En résumé, cette analyse met en lumière à travers le prisme de la sémiotique tensive les dilemmes existentiels du personnage principal face à un régime totalitaire étouffant.
Illustrons par quelques passages du texte de Tahar Djaout
– Tension vouloir-faire vs non-pouvoir-faire :
« Boualem aurait voulu, comme par le passé, prendre un transport public, sentir cette chaleur humaine qu’attisent le voisinage et les bavardages indélicats. Mais cette ville n’est plus la sienne. »

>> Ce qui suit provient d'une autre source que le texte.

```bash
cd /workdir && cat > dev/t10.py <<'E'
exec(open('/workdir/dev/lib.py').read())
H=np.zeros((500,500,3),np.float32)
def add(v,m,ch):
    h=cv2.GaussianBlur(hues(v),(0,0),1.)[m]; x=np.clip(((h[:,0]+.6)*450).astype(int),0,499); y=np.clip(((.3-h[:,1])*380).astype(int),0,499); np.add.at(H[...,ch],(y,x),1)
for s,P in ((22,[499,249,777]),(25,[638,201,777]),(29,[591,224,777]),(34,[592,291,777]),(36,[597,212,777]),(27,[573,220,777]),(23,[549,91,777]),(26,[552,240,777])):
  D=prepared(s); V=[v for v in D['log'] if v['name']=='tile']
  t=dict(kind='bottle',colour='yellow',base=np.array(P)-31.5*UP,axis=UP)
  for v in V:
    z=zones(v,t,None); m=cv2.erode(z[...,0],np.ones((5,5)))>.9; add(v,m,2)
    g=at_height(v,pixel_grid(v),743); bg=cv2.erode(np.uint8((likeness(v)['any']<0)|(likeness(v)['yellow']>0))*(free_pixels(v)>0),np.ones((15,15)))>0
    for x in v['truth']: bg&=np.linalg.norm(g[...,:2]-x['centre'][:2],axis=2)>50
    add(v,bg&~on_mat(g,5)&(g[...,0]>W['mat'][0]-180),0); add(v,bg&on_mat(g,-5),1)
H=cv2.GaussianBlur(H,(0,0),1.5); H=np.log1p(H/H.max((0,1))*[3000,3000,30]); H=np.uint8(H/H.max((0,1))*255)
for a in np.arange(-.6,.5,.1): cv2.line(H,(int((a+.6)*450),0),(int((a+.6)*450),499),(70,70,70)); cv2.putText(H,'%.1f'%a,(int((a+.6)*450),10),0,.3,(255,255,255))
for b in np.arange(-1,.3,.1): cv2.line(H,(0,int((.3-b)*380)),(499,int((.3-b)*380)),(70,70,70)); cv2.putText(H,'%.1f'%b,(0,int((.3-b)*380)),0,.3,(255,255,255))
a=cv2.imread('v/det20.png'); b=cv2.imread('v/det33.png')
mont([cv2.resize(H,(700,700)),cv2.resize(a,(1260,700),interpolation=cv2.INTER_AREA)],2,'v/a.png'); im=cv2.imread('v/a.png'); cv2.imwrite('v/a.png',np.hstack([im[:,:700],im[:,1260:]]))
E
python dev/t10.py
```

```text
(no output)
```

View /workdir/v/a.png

– Intensité passionnelle :
« Soudain, Boualem est obligé de ralentir. Un bouchon interminable s’est formé devant lui ; il ne peut, en dépit de ses efforts, en voir le bout. Son ralentissement progressif ne tarde pas à se transformer en immobilisation. »
– Extensité spatiale : « La première pierre à l’atteindre a été lancée par une fille. Douze ans, pas plus. Mais une fille déjà mûre, une personne du temps présent, installée dans la logique limpide de l’exclusion et de la lapidation. »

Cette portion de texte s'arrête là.